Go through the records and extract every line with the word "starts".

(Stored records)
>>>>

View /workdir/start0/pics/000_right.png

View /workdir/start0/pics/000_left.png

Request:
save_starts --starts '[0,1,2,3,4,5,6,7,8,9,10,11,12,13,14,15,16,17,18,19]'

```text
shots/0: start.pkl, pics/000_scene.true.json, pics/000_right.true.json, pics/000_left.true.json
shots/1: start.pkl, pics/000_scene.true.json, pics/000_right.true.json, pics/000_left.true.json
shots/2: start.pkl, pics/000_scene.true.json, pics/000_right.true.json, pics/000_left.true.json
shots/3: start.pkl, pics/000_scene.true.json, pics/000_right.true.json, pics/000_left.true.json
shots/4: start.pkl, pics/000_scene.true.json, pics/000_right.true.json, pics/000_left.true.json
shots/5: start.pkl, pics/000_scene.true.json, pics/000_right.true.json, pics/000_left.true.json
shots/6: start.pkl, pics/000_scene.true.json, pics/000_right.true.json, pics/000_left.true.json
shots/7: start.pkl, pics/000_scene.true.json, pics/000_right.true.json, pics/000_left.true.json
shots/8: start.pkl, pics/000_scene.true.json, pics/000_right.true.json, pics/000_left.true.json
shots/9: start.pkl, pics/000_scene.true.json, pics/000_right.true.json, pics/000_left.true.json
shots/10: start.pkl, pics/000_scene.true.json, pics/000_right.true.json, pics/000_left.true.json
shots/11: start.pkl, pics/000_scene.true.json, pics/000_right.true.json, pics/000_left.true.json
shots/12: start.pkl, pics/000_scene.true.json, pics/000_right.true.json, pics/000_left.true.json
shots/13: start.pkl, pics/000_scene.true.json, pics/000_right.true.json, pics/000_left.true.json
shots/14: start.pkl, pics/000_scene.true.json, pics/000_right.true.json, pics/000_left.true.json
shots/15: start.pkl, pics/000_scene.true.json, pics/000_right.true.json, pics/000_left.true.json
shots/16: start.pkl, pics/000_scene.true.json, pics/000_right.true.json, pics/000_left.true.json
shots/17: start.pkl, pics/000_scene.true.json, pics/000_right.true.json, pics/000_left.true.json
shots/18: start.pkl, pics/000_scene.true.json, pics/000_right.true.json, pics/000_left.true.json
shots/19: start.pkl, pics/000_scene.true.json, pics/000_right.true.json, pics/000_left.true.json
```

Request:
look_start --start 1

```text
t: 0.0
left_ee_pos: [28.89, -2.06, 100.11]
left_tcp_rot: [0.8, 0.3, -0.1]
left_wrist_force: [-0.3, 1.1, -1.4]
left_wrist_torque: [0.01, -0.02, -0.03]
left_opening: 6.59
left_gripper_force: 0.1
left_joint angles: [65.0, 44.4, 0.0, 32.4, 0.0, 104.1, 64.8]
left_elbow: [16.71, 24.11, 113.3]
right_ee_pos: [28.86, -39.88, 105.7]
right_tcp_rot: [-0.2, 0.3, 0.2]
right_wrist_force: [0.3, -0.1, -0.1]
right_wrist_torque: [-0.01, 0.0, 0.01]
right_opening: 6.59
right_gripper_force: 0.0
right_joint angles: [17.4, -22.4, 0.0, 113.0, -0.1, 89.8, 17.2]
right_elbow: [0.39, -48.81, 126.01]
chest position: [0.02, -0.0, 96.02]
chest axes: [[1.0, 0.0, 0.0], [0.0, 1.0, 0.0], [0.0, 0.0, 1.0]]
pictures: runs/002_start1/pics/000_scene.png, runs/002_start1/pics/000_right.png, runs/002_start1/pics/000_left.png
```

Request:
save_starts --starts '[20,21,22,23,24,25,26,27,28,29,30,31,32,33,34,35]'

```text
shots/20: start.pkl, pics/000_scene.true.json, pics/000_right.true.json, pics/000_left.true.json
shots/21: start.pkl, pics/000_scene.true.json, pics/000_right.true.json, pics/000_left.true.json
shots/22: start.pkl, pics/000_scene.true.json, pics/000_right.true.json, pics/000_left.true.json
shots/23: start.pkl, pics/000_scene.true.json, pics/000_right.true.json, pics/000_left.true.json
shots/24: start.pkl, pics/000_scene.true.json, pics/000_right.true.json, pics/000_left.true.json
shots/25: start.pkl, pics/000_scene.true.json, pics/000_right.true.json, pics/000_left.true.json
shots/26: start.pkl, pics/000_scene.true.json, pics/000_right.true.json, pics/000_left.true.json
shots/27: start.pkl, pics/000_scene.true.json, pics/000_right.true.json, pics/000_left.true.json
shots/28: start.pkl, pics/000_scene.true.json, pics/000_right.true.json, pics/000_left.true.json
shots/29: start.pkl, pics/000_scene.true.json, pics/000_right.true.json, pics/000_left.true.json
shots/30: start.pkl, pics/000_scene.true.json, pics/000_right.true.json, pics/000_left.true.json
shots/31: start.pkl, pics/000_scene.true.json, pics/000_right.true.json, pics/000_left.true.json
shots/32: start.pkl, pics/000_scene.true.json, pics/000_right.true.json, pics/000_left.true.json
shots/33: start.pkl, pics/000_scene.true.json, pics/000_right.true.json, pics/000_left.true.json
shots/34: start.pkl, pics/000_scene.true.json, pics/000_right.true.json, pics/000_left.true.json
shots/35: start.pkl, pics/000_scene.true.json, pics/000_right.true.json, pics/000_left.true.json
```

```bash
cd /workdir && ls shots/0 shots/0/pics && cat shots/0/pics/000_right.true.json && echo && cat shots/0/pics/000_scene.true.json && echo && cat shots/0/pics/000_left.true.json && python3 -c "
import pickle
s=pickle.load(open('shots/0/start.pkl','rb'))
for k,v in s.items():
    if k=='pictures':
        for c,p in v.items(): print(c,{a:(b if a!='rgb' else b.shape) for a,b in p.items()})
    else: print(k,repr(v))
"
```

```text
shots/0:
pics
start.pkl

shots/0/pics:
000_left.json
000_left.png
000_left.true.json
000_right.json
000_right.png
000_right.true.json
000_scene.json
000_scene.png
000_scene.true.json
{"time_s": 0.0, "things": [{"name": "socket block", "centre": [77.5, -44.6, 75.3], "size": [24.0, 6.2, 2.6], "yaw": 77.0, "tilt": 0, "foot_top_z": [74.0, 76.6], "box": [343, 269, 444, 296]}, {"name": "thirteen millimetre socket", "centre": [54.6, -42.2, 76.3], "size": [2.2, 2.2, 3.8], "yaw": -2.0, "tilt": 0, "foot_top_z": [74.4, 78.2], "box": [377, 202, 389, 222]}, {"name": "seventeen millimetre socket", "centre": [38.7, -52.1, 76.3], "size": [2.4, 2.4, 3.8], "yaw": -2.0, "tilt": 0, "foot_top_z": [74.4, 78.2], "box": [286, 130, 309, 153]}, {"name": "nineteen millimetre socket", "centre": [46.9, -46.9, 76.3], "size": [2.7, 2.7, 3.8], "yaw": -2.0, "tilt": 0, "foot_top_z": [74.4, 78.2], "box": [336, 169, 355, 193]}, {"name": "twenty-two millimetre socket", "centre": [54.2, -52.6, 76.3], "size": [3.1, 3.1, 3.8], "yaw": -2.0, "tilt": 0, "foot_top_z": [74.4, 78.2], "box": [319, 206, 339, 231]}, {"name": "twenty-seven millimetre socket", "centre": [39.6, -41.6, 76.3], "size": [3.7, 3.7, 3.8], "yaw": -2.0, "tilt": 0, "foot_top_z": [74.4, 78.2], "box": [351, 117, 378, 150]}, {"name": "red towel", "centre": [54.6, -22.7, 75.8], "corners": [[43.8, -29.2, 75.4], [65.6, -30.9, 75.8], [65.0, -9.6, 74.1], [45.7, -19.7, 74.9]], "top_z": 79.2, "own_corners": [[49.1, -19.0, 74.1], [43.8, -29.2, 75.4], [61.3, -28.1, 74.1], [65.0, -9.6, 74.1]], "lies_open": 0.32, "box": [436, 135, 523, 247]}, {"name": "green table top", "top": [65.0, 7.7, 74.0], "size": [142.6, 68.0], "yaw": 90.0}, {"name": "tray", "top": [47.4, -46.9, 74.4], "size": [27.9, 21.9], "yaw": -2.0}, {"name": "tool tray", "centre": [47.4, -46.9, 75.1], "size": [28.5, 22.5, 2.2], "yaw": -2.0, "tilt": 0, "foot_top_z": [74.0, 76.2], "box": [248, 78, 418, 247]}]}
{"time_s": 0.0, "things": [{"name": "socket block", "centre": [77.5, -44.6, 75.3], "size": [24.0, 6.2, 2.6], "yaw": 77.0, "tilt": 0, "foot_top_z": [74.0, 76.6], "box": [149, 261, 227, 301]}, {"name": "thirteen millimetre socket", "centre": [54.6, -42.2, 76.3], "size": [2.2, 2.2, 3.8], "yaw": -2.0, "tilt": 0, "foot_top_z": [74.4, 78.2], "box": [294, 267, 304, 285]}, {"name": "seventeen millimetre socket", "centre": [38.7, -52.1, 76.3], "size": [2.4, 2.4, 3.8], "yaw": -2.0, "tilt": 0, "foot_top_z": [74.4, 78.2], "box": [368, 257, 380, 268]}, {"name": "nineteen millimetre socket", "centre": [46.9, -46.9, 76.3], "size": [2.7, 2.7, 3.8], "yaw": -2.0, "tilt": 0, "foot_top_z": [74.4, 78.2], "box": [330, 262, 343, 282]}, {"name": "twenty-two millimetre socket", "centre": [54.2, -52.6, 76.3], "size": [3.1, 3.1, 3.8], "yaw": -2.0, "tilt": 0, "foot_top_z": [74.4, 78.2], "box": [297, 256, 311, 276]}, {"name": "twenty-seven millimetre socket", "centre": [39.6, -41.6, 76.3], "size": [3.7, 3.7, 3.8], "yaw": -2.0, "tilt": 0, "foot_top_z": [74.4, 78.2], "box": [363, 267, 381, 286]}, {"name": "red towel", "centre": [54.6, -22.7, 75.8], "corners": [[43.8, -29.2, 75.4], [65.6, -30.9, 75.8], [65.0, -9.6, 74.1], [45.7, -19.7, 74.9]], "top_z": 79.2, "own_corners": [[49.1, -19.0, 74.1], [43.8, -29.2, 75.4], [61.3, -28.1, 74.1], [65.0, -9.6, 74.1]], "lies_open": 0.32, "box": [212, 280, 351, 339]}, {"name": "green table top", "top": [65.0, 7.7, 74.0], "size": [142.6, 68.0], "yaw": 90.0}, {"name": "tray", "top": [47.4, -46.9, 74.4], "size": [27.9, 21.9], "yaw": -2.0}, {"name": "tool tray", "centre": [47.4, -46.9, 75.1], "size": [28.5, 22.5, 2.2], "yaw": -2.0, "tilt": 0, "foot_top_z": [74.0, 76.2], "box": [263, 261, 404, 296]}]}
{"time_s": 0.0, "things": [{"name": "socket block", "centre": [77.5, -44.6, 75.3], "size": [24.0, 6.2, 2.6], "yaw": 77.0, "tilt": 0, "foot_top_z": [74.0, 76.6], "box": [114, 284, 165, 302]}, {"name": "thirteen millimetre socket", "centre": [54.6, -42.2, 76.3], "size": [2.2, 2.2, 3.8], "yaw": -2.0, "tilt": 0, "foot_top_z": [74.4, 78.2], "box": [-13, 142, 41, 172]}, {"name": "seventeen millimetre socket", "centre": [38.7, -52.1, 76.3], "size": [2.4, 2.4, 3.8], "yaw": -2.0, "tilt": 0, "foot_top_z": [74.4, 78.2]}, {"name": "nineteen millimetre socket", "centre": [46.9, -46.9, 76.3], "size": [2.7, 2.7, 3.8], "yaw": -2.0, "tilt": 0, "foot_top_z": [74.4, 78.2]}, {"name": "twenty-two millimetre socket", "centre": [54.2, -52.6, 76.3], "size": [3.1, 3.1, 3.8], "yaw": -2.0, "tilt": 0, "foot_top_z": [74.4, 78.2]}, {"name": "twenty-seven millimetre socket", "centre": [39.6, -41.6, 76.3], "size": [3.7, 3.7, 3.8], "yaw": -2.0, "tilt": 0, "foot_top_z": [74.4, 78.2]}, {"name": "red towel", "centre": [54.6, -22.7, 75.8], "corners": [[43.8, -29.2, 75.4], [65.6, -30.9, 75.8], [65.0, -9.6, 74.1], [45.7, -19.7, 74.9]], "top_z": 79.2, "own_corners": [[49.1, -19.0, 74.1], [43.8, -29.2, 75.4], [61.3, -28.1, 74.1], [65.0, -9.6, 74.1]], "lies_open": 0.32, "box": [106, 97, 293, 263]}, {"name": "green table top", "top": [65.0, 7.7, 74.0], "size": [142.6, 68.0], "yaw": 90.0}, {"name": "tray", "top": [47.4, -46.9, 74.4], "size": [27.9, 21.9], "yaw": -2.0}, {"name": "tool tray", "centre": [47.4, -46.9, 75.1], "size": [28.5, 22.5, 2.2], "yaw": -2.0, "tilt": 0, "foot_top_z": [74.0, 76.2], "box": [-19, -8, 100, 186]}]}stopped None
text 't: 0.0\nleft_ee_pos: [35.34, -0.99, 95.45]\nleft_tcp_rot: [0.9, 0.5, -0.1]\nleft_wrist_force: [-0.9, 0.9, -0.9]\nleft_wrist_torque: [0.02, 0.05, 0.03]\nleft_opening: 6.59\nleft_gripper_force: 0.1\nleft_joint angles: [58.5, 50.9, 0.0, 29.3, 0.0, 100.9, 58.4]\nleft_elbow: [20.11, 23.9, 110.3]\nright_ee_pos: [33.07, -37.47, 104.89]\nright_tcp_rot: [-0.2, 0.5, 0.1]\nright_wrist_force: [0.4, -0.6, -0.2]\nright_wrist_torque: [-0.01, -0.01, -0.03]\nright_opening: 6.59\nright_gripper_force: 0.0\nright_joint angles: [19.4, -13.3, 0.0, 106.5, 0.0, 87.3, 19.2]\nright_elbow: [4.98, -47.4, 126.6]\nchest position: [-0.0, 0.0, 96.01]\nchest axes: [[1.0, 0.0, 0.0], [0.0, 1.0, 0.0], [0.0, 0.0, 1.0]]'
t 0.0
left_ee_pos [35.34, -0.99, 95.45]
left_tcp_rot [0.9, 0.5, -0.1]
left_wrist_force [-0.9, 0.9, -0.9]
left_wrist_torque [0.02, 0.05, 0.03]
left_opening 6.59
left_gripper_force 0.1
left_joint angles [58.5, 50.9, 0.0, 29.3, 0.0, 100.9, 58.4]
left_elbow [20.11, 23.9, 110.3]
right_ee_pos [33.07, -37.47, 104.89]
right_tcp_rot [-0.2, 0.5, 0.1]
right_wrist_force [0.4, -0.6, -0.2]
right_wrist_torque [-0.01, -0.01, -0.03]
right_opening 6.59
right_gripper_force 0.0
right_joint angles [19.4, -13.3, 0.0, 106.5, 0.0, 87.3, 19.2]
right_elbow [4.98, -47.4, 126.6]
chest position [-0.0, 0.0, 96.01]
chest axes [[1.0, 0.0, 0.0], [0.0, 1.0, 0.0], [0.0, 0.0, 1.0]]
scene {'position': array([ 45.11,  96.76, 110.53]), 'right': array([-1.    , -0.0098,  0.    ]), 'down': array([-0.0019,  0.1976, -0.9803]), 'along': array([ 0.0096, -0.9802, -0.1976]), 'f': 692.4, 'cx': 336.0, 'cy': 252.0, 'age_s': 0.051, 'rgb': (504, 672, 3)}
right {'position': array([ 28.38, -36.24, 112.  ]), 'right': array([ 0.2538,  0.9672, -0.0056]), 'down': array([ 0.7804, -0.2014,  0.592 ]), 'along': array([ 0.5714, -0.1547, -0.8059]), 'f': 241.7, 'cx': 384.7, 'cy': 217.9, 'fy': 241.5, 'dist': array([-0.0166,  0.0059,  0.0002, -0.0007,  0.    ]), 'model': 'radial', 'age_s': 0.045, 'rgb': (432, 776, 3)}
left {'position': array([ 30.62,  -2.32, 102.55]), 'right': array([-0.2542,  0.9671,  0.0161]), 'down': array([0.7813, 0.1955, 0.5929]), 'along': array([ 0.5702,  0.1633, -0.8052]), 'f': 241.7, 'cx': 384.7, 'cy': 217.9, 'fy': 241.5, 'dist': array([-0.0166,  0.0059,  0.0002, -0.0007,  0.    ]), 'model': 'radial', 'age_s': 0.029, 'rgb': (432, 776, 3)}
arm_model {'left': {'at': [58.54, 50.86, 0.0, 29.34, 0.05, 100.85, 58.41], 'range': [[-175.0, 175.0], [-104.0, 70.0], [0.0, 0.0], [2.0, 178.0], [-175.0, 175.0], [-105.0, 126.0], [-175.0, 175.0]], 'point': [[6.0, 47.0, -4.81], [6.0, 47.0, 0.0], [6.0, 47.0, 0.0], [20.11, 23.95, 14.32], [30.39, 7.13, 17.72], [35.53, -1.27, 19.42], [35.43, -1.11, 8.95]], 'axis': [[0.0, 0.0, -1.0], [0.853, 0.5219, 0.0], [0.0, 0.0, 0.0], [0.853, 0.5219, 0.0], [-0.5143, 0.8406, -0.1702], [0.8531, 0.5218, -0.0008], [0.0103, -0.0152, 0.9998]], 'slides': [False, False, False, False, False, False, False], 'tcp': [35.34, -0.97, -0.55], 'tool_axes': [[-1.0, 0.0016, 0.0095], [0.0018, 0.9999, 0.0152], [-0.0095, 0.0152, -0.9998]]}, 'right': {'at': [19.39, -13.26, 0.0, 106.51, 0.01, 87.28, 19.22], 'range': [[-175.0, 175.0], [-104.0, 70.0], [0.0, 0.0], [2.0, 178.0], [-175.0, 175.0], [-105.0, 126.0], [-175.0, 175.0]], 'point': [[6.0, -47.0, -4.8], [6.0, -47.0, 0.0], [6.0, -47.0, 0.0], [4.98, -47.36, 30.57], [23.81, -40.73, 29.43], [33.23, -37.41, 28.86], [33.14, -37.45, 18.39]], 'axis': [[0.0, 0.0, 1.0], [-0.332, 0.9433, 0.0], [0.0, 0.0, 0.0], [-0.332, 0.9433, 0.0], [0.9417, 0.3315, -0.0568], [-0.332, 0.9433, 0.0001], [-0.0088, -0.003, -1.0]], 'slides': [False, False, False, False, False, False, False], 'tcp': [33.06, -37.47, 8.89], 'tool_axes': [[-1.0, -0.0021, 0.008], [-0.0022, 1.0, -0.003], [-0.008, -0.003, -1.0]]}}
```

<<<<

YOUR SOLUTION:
save_starts --starts '[0,1,2,3,4,5,6,7,8,9,10,11,12,13,14,15,16,17,18,19]'
save_starts --starts '[20,21,22,23,24,25,26,27,28,29,30,31,32,33,34,35]'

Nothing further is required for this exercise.